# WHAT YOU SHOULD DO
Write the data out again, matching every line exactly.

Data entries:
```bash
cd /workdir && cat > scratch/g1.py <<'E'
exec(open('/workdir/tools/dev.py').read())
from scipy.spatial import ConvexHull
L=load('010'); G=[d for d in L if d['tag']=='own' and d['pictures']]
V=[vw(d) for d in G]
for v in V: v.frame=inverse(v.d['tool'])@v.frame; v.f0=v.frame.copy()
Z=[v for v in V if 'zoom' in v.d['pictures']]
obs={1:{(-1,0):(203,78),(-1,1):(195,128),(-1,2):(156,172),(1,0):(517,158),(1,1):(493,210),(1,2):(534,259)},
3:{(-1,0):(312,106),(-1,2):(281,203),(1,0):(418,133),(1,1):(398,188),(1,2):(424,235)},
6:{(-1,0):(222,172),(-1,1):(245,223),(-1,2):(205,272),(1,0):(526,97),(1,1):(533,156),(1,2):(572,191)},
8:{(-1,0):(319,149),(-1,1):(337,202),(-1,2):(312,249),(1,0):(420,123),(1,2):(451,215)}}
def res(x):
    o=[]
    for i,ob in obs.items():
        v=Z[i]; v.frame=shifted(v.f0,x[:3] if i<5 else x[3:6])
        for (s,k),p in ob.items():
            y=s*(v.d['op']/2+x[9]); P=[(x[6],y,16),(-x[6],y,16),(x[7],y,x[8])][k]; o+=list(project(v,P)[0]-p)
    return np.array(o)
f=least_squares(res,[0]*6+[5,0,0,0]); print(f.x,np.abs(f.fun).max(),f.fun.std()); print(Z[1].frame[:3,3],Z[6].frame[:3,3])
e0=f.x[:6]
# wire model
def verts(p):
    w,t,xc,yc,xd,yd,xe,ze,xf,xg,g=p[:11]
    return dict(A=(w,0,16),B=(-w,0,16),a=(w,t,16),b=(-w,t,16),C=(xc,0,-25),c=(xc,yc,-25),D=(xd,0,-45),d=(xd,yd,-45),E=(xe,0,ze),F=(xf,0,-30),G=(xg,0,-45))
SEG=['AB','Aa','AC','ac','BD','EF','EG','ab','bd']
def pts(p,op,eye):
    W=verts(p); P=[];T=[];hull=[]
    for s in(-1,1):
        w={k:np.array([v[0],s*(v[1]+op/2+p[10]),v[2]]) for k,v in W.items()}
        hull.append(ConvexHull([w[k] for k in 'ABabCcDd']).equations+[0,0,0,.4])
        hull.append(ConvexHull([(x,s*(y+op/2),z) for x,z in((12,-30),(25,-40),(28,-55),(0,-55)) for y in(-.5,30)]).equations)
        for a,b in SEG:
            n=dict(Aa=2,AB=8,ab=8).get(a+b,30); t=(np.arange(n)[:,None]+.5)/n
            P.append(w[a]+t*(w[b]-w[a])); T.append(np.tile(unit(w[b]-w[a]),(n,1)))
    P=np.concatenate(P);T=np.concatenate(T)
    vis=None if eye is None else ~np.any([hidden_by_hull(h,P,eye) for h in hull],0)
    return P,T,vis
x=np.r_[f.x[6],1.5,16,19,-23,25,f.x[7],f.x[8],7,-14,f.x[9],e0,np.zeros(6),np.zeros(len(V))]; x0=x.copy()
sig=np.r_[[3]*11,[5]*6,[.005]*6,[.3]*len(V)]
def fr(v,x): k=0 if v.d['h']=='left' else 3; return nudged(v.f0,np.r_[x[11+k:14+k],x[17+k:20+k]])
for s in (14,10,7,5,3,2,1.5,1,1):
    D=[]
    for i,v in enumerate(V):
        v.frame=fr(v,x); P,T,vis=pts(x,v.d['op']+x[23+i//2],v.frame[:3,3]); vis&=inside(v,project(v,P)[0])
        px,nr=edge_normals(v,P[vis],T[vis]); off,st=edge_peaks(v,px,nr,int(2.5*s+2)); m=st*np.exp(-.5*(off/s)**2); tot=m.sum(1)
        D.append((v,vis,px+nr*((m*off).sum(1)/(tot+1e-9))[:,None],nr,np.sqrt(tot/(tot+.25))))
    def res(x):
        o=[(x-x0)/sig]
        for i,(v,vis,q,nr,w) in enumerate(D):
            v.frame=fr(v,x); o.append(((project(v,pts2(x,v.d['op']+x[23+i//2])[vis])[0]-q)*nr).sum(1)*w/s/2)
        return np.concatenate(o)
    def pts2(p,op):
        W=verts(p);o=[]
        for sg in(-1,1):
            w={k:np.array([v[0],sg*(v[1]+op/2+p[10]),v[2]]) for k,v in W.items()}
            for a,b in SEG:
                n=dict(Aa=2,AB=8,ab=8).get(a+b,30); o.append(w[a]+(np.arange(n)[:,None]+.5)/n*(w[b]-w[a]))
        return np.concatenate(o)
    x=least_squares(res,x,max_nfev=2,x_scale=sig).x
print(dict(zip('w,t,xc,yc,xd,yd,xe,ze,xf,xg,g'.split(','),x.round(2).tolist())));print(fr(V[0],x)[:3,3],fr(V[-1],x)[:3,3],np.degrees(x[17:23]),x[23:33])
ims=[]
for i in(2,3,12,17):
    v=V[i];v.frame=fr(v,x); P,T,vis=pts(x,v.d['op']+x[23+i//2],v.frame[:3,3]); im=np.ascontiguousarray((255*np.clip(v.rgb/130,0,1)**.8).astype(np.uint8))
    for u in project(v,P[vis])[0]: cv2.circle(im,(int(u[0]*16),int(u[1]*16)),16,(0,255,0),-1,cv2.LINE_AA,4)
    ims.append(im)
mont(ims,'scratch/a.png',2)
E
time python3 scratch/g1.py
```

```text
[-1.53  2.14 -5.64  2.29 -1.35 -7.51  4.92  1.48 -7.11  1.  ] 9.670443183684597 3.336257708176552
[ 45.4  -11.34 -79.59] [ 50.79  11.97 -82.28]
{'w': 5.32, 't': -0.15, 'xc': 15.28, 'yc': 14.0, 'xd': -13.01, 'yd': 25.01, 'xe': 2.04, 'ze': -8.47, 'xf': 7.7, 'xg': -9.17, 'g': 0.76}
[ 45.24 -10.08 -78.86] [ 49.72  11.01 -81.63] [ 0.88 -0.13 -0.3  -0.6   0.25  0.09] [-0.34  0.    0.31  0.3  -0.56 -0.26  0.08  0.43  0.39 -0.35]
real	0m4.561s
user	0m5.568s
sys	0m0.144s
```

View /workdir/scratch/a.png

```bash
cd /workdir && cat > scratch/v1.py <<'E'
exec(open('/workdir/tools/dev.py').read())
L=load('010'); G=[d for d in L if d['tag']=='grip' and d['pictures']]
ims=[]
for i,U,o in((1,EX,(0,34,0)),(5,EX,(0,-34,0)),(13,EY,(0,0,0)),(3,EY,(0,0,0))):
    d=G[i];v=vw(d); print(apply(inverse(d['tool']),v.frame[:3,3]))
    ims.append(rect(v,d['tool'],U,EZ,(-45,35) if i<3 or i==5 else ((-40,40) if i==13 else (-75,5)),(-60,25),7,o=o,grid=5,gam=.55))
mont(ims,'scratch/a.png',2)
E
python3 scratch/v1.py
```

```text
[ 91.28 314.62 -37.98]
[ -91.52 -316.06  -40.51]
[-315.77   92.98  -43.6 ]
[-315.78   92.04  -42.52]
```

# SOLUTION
```bash
cd /workdir && cat > scratch/g1.py <<'E'
exec(open('/workdir/tools/dev.py').read())
from scipy.spatial import ConvexHull
L=load('010'); G=[d for d in L if d['tag']=='own' and d['pictures']]
V=[vw(d) for d in G]
for v in V: v.frame=inverse(v.d['tool'])@v.frame; v.f0=v.frame.copy()
Z=[v for v in V if 'zoom' in v.d['pictures']]
obs={1:{(-1,0):(203,78),(-1,1):(195,128),(-1,2):(156,172),(1,0):(517,158),(1,1):(493,210),(1,2):(534,259)},
3:{(-1,0):(312,106),(-1,2):(281,203),(1,0):(418,133),(1,1):(398,188),(1,2):(424,235)},
6:{(-1,0):(222,172),(-1,1):(245,223),(-1,2):(205,272),(1,0):(526,97),(1,1):(533,156),(1,2):(572,191)},
8:{(-1,0):(319,149),(-1,1):(337,202),(-1,2):(312,249),(1,0):(420,123),(1,2):(451,215)}}
def res(x):
    o=[]
    for i,ob in obs.items():
        v=Z[i]; v.frame=shifted(v.f0,x[:3] if i<5 else x[3:6])
        for (s,k),p in ob.items():
            y=s*(v.d['op']/2+x[9]); P=[(x[6],y,16),(-x[6],y,16),(x[7],y,x[8])][k]; o+=list(project(v,P)[0]-p)
    return np.array(o)
f=least_squares(res,[0]*6+[5,0,0,0]); print(f.x,np.abs(f.fun).max(),f.fun.std()); print(Z[1].frame[:3,3],Z[6].frame[:3,3])
e0=f.x[:6]
# wire model
def verts(p):
    w,t,xc,yc,xd,yd,xe,ze,xf,xg,g=p[:11]
    return dict(A=(w,0,16),B=(-w,0,16),a=(w,t,16),b=(-w,t,16),C=(xc,0,-25),c=(xc,yc,-25),D=(xd,0,-45),d=(xd,yd,-45),E=(xe,0,ze),F=(xf,0,-30),G=(xg,0,-45))
SEG=['AB','Aa','AC','ac','BD','EF','EG','ab','bd']
def pts(p,op,eye):
    W=verts(p); P=[];T=[];hull=[]
    for s in(-1,1):
        w={k:np.array([v[0],s*(v[1]+op/2+p[10]),v[2]]) for k,v in W.items()}
        hull.append(ConvexHull([w[k] for k in 'ABabCcDd']).equations+[0,0,0,.4])
        hull.append(ConvexHull([(x,s*(y+op/2),z) for x,z in((12,-30),(25,-40),(28,-55),(0,-55)) for y in(-.5,30)]).equations)
        for a,b in SEG:
            n=dict(Aa=2,AB=8,ab=8).get(a+b,30); t=(np.arange(n)[:,None]+.5)/n
            P.append(w[a]+t*(w[b]-w[a])); T.append(np.tile(unit(w[b]-w[a]),(n,1)))
    P=np.concatenate(P);T=np.concatenate(T)
    vis=None if eye is None else ~np.any([hidden_by_hull(h,P,eye) for h in hull],0)
    return P,T,vis
x=np.r_[f.x[6],1.5,16,19,-23,25,f.x[7],f.x[8],7,-14,f.x[9],e0,np.zeros(6),np.zeros(len(V))]; x0=x.copy()
sig=np.r_[[3]*11,[5]*6,[.005]*6,[.3]*len(V)]
def fr(v,x): k=0 if v.d['h']=='left' else 3; return nudged(v.f0,np.r_[x[11+k:14+k],x[17+k:20+k]])
for s in (14,10,7,5,3,2,1.5,1,1):
    D=[]
    for i,v in enumerate(V):
        v.frame=fr(v,x); P,T,vis=pts(x,v.d['op']+x[23+i//2],v.frame[:3,3]); vis&=inside(v,project(v,P)[0])
        px,nr=edge_normals(v,P[vis],T[vis]); off,st=edge_peaks(v,px,nr,int(2.5*s+2)); m=st*np.exp(-.5*(off/s)**2); tot=m.sum(1)
        D.append((v,vis,px+nr*((m*off).sum(1)/(tot+1e-9))[:,None],nr,np.sqrt(tot/(tot+.25))))
    def res(x):
        o=[(x-x0)/sig]
        for i,(v,vis,q,nr,w) in enumerate(D):
            v.frame=fr(v,x); o.append(((project(v,pts2(x,v.d['op']+x[23+i//2])[vis])[0]-q)*nr).sum(1)*w/s/2)
        return np.concatenate(o)
    def pts2(p,op):
        W=verts(p);o=[]
        for sg in(-1,1):
            w={k:np.array([v[0],sg*(v[1]+op/2+p[10]),v[2]]) for k,v in W.items()}
            for a,b in SEG:
                n=dict(Aa=2,AB=8,ab=8).get(a+b,30); o.append(w[a]+(np.arange(n)[:,None]+.5)/n*(w[b]-w[a]))
        return np.concatenate(o)
    x=least_squares(res,x,max_nfev=2,x_scale=sig).x
print(dict(zip('w,t,xc,yc,xd,yd,xe,ze,xf,xg,g'.split(','),x.round(2).tolist())));print(fr(V[0],x)[:3,3],fr(V[-1],x)[:3,3],np.degrees(x[17:23]),x[23:33])
ims=[]
for i in(2,3,12,17):
    v=V[i];v.frame=fr(v,x); P,T,vis=pts(x,v.d['op']+x[23+i//2],v.frame[:3,3]); im=np.ascontiguousarray((255*np.clip(v.rgb/130,0,1)**.8).astype(np.uint8))
    for u in project(v,P[vis])[0]: cv2.circle(im,(int(u[0]*16),int(u[1]*16)),16,(0,255,0),-1,cv2.LINE_AA,4)
    ims.append(im)
mont(ims,'scratch/a.png',2)
E
time python3 scratch/g1.py
```

```text
[-1.53  2.14 -5.64  2.29 -1.35 -7.51  4.92  1.48 -7.11  1.  ] 9.670443183684597 3.336257708176552
[ 45.4  -11.34 -79.59] [ 50.79  11.97 -82.28]
{'w': 5.32, 't': -0.15, 'xc': 15.28, 'yc': 14.0, 'xd': -13.01, 'yd': 25.01, 'xe': 2.04, 'ze': -8.47, 'xf': 7.7, 'xg': -9.17, 'g': 0.76}
[ 45.24 -10.08 -78.86] [ 49.72  11.01 -81.63] [ 0.88 -0.13 -0.3  -0.6   0.25  0.09] [-0.34  0.    0.31  0.3  -0.56 -0.26  0.08  0.43  0.39 -0.35]
real	0m4.561s
user	0m5.568s
sys	0m0.144s
```

View /workdir/scratch/a.png

```bash
cd /workdir && cat > scratch/v1.py <<'E'
exec(open('/workdir/tools/dev.py').read())
L=load('010'); G=[d for d in L if d['tag']=='grip' and d['pictures']]
ims=[]
for i,U,o in((1,EX,(0,34,0)),(5,EX,(0,-34,0)),(13,EY,(0,0,0)),(3,EY,(0,0,0))):
    d=G[i];v=vw(d); print(apply(inverse(d['tool']),v.frame[:3,3]))
    ims.append(rect(v,d['tool'],U,EZ,(-45,35) if i<3 or i==5 else ((-40,40) if i==13 else (-75,5)),(-60,25),7,o=o,grid=5,gam=.55))
mont(ims,'scratch/a.png',2)
E
python3 scratch/v1.py
```

```text
[ 91.28 314.62 -37.98]
[ -91.52 -316.06  -40.51]
[-315.77   92.98  -43.6 ]
[-315.78   92.04  -42.52]
```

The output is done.